Bucks County Herald

Final acres preserved at St. Michaels Farm

Land housed an orphanage until 1973

Princeton, N.J.: D&R Greenway Land Trust has announced its most recent preservation success: the final 20 acres have been acquired that complete its St. Michaels Farm Preserve in Hopewell.

Funding came from Mercer County’s Open Space Program with about 2/3 coming from private donors. More than $600,000 was raised to purchase the land, which serves as the pedestrian entrance to the property.

The St. Michaels Farm Preserve was created in 2010 by D&R Greenway and local citizens, together raising $11 million, as an alternative to a development that would have destroyed the small-town character of Hopewell Borough. With the new property, the St. Michaels Farm Preserve is now expanded to over 400 acres.

The property, which was owned by the Diocese of Trenton, will be used for passive recreation, and a group of advisors will be assembled to care for the space, which was the site of the St. Michaels Orphanage from 1897 until the building’s demolition in 1973.

“Many may not remember that the Diocese kept these 20 acres from the original acquisition with the intention to build a parish house on this site,” said Linda Mead, Greenway president and CEO.

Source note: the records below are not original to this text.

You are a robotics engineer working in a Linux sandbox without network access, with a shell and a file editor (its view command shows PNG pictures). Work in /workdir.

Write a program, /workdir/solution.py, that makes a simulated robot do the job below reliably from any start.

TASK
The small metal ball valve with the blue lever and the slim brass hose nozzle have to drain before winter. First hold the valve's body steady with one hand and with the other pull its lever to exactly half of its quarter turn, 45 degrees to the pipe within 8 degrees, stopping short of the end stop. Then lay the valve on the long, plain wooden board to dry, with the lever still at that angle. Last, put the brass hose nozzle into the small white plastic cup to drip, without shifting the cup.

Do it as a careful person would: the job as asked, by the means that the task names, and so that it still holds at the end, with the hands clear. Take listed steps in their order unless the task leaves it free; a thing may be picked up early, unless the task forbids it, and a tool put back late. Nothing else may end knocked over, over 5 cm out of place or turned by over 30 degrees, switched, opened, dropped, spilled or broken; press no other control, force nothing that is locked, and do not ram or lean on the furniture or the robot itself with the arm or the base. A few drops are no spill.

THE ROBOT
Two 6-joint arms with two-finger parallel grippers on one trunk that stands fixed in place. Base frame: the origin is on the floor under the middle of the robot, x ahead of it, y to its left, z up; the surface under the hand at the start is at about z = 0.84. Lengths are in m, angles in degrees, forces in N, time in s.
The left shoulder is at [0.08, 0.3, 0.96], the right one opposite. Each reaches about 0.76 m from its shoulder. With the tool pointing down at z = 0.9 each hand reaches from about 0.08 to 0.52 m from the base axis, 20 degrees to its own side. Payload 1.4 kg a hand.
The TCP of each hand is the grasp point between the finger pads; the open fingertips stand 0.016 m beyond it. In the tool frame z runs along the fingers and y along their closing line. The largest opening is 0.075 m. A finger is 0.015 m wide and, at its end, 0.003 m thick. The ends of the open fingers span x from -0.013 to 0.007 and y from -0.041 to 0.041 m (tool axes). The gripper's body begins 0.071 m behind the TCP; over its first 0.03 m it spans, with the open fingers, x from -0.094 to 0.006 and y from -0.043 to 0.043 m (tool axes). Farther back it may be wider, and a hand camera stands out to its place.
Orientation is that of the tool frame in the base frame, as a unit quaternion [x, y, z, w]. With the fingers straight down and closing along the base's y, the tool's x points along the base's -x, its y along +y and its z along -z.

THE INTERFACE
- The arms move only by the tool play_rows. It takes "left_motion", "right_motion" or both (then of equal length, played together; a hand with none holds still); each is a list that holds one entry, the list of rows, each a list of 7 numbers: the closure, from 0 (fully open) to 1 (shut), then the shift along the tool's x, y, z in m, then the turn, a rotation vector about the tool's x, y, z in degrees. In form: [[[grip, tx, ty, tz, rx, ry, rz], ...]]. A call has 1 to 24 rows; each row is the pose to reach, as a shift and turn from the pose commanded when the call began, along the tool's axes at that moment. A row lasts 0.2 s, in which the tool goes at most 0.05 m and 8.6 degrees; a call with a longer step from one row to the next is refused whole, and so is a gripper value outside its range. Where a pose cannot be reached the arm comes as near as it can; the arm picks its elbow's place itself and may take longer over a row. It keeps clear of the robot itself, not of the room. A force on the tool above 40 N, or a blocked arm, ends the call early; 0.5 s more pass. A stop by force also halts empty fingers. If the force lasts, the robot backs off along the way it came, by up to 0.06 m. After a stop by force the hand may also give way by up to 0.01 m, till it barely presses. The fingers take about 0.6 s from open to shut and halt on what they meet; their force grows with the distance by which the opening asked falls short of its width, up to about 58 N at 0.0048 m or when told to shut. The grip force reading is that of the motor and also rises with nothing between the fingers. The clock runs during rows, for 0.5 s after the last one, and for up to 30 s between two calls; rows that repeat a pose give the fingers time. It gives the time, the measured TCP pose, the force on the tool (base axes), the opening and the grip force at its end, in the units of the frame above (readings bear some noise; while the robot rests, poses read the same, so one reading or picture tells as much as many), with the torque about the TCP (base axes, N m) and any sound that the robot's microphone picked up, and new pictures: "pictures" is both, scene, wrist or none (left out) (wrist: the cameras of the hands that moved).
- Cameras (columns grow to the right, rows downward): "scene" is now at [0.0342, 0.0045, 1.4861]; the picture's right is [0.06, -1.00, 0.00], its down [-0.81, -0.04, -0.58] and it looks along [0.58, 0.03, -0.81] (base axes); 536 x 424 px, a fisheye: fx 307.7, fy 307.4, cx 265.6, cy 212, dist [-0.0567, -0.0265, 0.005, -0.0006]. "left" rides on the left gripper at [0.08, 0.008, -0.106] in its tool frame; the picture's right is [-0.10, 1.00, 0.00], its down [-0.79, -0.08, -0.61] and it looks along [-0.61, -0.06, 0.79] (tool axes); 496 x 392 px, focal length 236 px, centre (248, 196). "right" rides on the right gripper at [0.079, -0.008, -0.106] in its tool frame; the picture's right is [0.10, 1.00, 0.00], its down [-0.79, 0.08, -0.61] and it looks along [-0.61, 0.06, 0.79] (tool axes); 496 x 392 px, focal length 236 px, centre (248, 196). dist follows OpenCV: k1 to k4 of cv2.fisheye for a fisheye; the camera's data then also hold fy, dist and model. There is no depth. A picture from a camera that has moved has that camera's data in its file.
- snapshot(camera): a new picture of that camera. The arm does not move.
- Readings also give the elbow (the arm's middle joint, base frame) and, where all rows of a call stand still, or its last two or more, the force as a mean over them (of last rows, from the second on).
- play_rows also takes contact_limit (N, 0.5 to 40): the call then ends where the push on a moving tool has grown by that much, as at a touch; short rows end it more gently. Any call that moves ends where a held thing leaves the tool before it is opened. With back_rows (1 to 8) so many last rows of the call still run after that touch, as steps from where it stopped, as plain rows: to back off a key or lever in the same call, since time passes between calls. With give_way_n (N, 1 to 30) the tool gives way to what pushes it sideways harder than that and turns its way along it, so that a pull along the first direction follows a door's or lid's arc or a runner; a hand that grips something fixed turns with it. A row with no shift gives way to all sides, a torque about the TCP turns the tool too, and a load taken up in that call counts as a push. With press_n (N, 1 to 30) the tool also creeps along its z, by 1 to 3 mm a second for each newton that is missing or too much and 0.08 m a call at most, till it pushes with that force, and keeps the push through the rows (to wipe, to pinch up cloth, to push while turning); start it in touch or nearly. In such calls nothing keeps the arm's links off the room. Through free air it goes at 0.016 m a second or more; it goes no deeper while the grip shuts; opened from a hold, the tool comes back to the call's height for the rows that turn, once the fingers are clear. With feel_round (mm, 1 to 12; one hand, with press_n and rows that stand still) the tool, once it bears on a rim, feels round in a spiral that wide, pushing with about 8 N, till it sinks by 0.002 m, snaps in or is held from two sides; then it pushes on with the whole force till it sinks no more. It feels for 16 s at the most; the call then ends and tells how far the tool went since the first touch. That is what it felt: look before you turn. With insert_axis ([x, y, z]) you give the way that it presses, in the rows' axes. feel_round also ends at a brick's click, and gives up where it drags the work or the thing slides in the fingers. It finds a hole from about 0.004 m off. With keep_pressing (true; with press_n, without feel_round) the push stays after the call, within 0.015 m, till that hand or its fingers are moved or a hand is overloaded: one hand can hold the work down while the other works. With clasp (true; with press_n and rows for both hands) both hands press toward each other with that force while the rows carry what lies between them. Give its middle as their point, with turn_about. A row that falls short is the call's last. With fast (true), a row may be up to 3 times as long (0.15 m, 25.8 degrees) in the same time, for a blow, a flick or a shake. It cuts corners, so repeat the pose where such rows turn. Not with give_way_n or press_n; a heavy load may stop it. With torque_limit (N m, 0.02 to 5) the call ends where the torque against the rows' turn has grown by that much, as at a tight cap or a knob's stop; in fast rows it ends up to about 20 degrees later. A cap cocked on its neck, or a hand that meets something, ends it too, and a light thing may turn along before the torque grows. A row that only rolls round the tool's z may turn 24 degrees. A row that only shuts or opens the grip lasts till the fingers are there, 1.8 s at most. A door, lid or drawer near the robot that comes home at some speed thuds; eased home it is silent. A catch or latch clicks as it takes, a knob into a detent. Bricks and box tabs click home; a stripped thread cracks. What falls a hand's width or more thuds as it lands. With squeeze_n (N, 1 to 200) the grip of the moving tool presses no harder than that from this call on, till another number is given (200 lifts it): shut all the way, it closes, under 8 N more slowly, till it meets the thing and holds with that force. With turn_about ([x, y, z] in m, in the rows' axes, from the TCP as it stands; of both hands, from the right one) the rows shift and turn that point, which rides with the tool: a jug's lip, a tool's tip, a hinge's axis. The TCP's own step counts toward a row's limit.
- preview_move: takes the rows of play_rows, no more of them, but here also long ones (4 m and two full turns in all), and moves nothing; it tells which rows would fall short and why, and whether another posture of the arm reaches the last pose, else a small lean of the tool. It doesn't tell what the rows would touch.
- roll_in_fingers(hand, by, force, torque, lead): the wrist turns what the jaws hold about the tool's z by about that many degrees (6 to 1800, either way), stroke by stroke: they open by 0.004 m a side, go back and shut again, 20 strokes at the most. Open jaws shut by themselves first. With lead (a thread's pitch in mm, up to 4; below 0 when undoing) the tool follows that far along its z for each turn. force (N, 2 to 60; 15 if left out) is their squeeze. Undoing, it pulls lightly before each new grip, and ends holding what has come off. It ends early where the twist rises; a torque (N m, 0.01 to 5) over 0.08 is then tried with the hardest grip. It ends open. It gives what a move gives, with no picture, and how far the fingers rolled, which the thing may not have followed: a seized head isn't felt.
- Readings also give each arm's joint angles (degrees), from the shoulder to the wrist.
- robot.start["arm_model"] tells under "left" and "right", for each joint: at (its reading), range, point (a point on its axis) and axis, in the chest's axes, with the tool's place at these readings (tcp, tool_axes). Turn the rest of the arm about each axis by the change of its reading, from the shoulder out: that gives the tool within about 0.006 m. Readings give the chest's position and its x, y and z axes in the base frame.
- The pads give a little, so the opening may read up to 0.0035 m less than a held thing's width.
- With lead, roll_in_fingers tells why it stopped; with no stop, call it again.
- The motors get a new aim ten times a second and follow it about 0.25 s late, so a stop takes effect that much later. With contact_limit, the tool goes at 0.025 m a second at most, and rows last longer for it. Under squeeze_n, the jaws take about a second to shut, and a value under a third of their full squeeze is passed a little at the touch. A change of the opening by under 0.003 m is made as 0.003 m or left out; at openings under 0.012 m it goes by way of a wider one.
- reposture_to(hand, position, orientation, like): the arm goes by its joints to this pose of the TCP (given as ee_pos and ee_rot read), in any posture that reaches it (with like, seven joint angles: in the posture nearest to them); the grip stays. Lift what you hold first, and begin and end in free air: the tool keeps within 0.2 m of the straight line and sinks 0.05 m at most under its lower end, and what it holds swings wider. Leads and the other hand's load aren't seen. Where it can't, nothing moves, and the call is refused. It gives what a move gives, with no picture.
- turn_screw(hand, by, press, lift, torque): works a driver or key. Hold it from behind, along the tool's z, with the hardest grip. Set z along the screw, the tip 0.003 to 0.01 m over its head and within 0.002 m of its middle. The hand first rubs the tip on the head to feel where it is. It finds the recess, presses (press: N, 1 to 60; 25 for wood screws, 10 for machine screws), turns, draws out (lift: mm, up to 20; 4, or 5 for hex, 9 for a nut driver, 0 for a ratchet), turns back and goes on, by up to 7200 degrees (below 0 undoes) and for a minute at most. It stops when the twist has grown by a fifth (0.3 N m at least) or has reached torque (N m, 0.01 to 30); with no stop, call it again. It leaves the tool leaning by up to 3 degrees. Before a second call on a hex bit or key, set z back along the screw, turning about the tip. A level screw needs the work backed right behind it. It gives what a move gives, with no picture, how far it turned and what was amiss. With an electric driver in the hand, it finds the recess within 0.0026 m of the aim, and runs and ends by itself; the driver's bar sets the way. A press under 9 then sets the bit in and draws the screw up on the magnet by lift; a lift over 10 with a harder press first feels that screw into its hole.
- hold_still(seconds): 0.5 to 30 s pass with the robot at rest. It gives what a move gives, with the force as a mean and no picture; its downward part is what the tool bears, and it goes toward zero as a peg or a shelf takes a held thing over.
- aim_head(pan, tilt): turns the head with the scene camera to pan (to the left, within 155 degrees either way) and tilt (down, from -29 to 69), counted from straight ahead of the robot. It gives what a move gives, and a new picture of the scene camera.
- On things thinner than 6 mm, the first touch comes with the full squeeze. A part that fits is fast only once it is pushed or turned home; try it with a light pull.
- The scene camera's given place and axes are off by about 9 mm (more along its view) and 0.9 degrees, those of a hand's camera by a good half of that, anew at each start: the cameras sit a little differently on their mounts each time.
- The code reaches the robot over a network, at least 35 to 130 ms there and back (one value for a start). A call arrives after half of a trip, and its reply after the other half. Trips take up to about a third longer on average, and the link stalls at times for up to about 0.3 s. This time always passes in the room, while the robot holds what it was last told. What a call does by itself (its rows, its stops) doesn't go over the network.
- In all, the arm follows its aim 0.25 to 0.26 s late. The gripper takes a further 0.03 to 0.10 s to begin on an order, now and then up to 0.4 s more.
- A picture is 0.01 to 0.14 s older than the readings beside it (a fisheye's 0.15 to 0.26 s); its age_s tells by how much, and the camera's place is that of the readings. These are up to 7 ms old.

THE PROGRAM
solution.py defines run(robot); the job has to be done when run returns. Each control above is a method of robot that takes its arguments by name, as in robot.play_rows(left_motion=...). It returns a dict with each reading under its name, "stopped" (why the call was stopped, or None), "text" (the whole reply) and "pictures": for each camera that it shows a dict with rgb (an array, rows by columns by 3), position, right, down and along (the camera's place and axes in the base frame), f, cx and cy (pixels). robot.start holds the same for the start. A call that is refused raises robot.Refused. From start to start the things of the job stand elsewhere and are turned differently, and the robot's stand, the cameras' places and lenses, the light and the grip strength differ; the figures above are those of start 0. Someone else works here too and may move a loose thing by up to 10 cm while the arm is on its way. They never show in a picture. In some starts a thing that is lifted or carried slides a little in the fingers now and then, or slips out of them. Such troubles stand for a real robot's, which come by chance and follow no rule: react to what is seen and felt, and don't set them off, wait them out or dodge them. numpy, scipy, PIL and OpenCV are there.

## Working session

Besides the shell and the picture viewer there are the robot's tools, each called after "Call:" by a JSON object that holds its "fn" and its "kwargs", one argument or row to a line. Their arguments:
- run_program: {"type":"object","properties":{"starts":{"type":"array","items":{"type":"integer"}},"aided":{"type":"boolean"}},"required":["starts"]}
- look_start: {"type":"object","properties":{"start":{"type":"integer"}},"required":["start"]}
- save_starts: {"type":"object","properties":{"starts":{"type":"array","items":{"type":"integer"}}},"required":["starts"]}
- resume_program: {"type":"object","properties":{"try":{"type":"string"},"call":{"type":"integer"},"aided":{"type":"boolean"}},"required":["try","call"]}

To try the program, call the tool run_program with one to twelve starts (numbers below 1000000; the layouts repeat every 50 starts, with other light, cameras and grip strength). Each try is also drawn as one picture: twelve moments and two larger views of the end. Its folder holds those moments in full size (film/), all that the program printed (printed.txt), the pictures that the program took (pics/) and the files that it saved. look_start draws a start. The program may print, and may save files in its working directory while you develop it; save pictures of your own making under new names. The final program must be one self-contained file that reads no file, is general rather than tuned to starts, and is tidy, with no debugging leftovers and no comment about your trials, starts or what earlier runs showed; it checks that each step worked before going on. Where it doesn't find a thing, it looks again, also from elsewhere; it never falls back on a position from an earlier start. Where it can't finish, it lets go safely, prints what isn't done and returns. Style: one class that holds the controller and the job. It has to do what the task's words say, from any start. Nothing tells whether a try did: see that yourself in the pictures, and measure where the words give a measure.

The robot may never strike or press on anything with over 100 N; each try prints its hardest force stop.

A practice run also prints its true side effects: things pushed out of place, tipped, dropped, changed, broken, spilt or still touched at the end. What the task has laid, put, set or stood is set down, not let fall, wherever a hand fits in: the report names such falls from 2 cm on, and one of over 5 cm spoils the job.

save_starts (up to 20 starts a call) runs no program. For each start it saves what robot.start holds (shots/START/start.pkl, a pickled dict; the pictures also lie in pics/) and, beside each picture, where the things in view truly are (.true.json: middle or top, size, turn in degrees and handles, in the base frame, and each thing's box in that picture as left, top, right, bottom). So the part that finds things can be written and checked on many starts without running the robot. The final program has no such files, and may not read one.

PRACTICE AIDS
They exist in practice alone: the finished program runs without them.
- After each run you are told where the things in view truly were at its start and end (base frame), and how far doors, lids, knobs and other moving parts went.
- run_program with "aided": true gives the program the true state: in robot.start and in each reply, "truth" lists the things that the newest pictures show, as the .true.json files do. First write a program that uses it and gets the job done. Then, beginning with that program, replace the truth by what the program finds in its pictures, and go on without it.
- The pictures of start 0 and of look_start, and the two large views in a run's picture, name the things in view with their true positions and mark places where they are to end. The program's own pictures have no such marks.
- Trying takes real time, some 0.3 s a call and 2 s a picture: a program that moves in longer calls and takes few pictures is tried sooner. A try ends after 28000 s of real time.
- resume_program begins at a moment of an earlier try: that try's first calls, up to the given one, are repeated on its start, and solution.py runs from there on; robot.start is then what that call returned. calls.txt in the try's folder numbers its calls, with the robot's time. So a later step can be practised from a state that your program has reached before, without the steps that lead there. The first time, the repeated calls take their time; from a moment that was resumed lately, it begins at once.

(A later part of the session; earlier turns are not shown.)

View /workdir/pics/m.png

The story of the St. Michaels property began at the end of the 19th century. As urban areas grew, the Catholic Church rose to the crisis of providing homes for orphans and children living in abusive situations, according to local historian Jack Koeppel.

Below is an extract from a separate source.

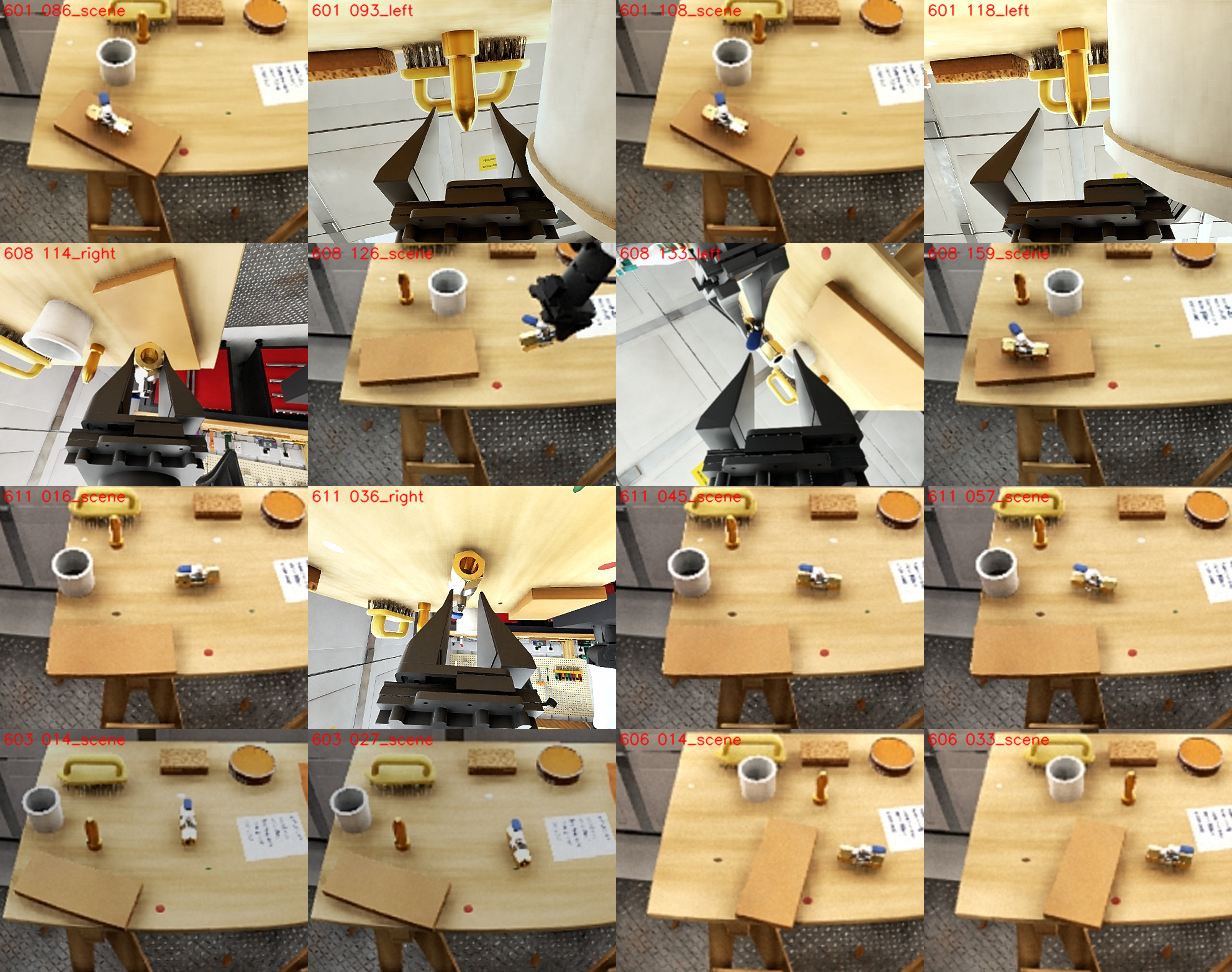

Koeppel said the at D&R Greenway’s Johnson Education Center recently, “Try to envision a crowd of 10,000 who came to attend the groundbreaking in 1896, with a parade of 3,000 people marching from the Hopewell Train Station to the site. Orchestras played, choirs sang and officials delivered in-depth speeches on the subject of child welfare.”

The facility housed more than 400 children at its peak. “I am sure that stories and images will continue to be discovered about this property, and we will capture, honor and share them as appropriate,” said D&R Greenway Vice-President Jay Watson. “This is a story much larger than the 20-acre parcel. This land has been a fixture of the community for well over a century.”